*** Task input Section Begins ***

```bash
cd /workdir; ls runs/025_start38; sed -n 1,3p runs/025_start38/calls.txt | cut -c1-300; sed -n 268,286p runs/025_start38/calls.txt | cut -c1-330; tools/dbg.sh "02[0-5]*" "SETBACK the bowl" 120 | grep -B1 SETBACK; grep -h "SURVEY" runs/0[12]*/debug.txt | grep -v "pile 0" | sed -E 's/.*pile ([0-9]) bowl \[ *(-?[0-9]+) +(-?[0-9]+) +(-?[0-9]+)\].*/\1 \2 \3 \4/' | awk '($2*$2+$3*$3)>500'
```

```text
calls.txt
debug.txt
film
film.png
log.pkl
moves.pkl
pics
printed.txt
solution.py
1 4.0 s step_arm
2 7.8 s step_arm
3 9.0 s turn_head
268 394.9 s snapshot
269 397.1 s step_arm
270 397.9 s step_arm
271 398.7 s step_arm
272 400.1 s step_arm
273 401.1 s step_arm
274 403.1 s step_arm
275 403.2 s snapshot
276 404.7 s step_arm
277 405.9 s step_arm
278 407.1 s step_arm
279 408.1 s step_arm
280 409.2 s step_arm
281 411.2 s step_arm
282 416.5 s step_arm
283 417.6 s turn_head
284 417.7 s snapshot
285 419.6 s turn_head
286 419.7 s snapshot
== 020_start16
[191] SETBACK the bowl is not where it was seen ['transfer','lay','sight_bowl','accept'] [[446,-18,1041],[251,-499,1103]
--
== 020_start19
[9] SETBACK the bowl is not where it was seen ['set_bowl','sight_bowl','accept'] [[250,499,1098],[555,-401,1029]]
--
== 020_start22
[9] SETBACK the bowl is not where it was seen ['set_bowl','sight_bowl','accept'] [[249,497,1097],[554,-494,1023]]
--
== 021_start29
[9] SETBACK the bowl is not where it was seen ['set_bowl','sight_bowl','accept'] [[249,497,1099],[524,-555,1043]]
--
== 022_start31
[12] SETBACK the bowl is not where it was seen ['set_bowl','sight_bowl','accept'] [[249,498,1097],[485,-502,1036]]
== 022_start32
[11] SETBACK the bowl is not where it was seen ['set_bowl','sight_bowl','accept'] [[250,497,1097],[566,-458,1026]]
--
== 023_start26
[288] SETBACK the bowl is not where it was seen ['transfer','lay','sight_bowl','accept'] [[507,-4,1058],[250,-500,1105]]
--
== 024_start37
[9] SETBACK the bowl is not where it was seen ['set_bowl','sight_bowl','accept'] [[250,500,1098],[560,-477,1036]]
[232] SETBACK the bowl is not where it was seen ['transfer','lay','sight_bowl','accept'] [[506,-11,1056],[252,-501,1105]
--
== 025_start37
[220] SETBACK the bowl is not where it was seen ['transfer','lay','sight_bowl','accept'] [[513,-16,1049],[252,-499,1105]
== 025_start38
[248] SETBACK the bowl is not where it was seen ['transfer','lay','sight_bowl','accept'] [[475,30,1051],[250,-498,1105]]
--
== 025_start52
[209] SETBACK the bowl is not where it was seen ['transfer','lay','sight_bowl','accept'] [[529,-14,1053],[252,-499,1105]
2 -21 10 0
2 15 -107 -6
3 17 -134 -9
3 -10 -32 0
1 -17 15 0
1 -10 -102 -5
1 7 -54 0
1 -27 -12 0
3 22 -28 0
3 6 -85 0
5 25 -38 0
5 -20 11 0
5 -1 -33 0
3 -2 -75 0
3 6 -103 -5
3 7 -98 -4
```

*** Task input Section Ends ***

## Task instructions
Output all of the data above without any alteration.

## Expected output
```bash
cd /workdir; ls runs/025_start38; sed -n 1,3p runs/025_start38/calls.txt | cut -c1-300; sed -n 268,286p runs/025_start38/calls.txt | cut -c1-330; tools/dbg.sh "02[0-5]*" "SETBACK the bowl" 120 | grep -B1 SETBACK; grep -h "SURVEY" runs/0[12]*/debug.txt | grep -v "pile 0" | sed -E 's/.*pile ([0-9]) bowl \[ *(-?[0-9]+) +(-?[0-9]+) +(-?[0-9]+)\].*/\1 \2 \3 \4/' | awk '($2*$2+$3*$3)>500'
```

```text
calls.txt
debug.txt
film
film.png
log.pkl
moves.pkl
pics
printed.txt
solution.py
1 4.0 s step_arm
2 7.8 s step_arm
3 9.0 s turn_head
268 394.9 s snapshot
269 397.1 s step_arm
270 397.9 s step_arm
271 398.7 s step_arm
272 400.1 s step_arm
273 401.1 s step_arm
274 403.1 s step_arm
275 403.2 s snapshot
276 404.7 s step_arm
277 405.9 s step_arm
278 407.1 s step_arm
279 408.1 s step_arm
280 409.2 s step_arm
281 411.2 s step_arm
282 416.5 s step_arm
283 417.6 s turn_head
284 417.7 s snapshot
285 419.6 s turn_head
286 419.7 s snapshot
== 020_start16
[191] SETBACK the bowl is not where it was seen ['transfer','lay','sight_bowl','accept'] [[446,-18,1041],[251,-499,1103]
--
== 020_start19
[9] SETBACK the bowl is not where it was seen ['set_bowl','sight_bowl','accept'] [[250,499,1098],[555,-401,1029]]
--
== 020_start22
[9] SETBACK the bowl is not where it was seen ['set_bowl','sight_bowl','accept'] [[249,497,1097],[554,-494,1023]]
--
== 021_start29
[9] SETBACK the bowl is not where it was seen ['set_bowl','sight_bowl','accept'] [[249,497,1099],[524,-555,1043]]
--
== 022_start31
[12] SETBACK the bowl is not where it was seen ['set_bowl','sight_bowl','accept'] [[249,498,1097],[485,-502,1036]]
== 022_start32
[11] SETBACK the bowl is not where it was seen ['set_bowl','sight_bowl','accept'] [[250,497,1097],[566,-458,1026]]
--
== 023_start26
[288] SETBACK the bowl is not where it was seen ['transfer','lay','sight_bowl','accept'] [[507,-4,1058],[250,-500,1105]]
--
== 024_start37
[9] SETBACK the bowl is not where it was seen ['set_bowl','sight_bowl','accept'] [[250,500,1098],[560,-477,1036]]
[232] SETBACK the bowl is not where it was seen ['transfer','lay','sight_bowl','accept'] [[506,-11,1056],[252,-501,1105]
--
== 025_start37
[220] SETBACK the bowl is not where it was seen ['transfer','lay','sight_bowl','accept'] [[513,-16,1049],[252,-499,1105]
== 025_start38
[248] SETBACK the bowl is not where it was seen ['transfer','lay','sight_bowl','accept'] [[475,30,1051],[250,-498,1105]]
--
== 025_start52
[209] SETBACK the bowl is not where it was seen ['transfer','lay','sight_bowl','accept'] [[529,-14,1053],[252,-499,1105]
2 -21 10 0
2 15 -107 -6
3 17 -134 -9
3 -10 -32 0
1 -17 15 0
1 -10 -102 -5
1 7 -54 0
1 -27 -12 0
3 22 -28 0
3 6 -85 0
5 25 -38 0
5 -20 11 0
5 -1 -33 0
3 -2 -75 0
3 6 -103 -5
3 7 -98 -4
```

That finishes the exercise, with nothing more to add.